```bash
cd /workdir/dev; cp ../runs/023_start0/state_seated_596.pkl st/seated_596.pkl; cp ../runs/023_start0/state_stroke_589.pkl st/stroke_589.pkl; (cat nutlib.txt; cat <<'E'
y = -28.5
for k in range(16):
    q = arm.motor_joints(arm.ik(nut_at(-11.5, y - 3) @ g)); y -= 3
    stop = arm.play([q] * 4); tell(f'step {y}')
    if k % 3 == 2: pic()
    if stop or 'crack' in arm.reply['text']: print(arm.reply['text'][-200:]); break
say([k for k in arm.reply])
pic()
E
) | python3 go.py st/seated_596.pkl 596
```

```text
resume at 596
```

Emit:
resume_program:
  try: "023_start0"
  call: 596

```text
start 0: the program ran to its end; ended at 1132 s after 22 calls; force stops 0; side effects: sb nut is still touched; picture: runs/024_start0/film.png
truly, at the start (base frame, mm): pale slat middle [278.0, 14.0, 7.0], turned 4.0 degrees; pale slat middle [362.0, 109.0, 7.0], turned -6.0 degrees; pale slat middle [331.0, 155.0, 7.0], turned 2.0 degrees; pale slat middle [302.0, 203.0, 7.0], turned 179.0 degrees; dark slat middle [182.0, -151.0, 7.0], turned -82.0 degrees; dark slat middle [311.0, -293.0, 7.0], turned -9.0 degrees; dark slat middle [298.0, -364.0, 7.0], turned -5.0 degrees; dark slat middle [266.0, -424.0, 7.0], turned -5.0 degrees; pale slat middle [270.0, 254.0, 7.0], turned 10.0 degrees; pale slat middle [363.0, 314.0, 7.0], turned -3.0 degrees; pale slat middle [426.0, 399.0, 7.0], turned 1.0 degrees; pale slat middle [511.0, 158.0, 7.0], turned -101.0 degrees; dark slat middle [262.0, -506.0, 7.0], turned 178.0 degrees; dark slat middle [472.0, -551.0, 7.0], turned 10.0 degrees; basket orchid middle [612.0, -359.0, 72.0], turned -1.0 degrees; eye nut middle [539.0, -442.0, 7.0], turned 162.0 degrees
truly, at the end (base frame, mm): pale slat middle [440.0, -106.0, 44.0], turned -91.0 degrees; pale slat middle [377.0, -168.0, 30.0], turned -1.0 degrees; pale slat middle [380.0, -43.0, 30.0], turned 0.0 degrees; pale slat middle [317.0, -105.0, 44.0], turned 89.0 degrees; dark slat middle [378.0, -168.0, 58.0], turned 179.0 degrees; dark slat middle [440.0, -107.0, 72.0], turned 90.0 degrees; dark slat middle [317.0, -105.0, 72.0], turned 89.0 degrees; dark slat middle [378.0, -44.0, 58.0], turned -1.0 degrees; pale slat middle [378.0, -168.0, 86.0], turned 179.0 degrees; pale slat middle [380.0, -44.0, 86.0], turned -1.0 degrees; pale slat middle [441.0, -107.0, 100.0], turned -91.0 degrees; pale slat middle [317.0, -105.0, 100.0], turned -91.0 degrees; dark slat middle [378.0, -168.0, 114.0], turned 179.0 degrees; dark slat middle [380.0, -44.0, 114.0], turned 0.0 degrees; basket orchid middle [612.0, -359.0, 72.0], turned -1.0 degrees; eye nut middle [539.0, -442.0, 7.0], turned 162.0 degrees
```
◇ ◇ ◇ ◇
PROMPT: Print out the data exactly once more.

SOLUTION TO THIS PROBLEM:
```bash
cd /workdir/dev; cp ../runs/023_start0/state_seated_596.pkl st/seated_596.pkl; cp ../runs/023_start0/state_stroke_589.pkl st/stroke_589.pkl; (cat nutlib.txt; cat <<'E'
y = -28.5
for k in range(16):
    q = arm.motor_joints(arm.ik(nut_at(-11.5, y - 3) @ g)); y -= 3
    stop = arm.play([q] * 4); tell(f'step {y}')
    if k % 3 == 2: pic()
    if stop or 'crack' in arm.reply['text']: print(arm.reply['text'][-200:]); break
say([k for k in arm.reply])
pic()
E
) | python3 go.py st/seated_596.pkl 596
```

```text
resume at 596
```

Emit:
resume_program:
  try: "023_start0"
  call: 596

```text
start 0: the program ran to its end; ended at 1132 s after 22 calls; force stops 0; side effects: sb nut is still touched; picture: runs/024_start0/film.png
truly, at the start (base frame, mm): pale slat middle [278.0, 14.0, 7.0], turned 4.0 degrees; pale slat middle [362.0, 109.0, 7.0], turned -6.0 degrees; pale slat middle [331.0, 155.0, 7.0], turned 2.0 degrees; pale slat middle [302.0, 203.0, 7.0], turned 179.0 degrees; dark slat middle [182.0, -151.0, 7.0], turned -82.0 degrees; dark slat middle [311.0, -293.0, 7.0], turned -9.0 degrees; dark slat middle [298.0, -364.0, 7.0], turned -5.0 degrees; dark slat middle [266.0, -424.0, 7.0], turned -5.0 degrees; pale slat middle [270.0, 254.0, 7.0], turned 10.0 degrees; pale slat middle [363.0, 314.0, 7.0], turned -3.0 degrees; pale slat middle [426.0, 399.0, 7.0], turned 1.0 degrees; pale slat middle [511.0, 158.0, 7.0], turned -101.0 degrees; dark slat middle [262.0, -506.0, 7.0], turned 178.0 degrees; dark slat middle [472.0, -551.0, 7.0], turned 10.0 degrees; basket orchid middle [612.0, -359.0, 72.0], turned -1.0 degrees; eye nut middle [539.0, -442.0, 7.0], turned 162.0 degrees
truly, at the end (base frame, mm): pale slat middle [440.0, -106.0, 44.0], turned -91.0 degrees; pale slat middle [377.0, -168.0, 30.0], turned -1.0 degrees; pale slat middle [380.0, -43.0, 30.0], turned 0.0 degrees; pale slat middle [317.0, -105.0, 44.0], turned 89.0 degrees; dark slat middle [378.0, -168.0, 58.0], turned 179.0 degrees; dark slat middle [440.0, -107.0, 72.0], turned 90.0 degrees; dark slat middle [317.0, -105.0, 72.0], turned 89.0 degrees; dark slat middle [378.0, -44.0, 58.0], turned -1.0 degrees; pale slat middle [378.0, -168.0, 86.0], turned 179.0 degrees; pale slat middle [380.0, -44.0, 86.0], turned -1.0 degrees; pale slat middle [441.0, -107.0, 100.0], turned -91.0 degrees; pale slat middle [317.0, -105.0, 100.0], turned -91.0 degrees; dark slat middle [378.0, -168.0, 114.0], turned 179.0 degrees; dark slat middle [380.0, -44.0, 114.0], turned 0.0 degrees; basket orchid middle [612.0, -359.0, 72.0], turned -1.0 degrees; eye nut middle [539.0, -442.0, 7.0], turned 162.0 degrees
```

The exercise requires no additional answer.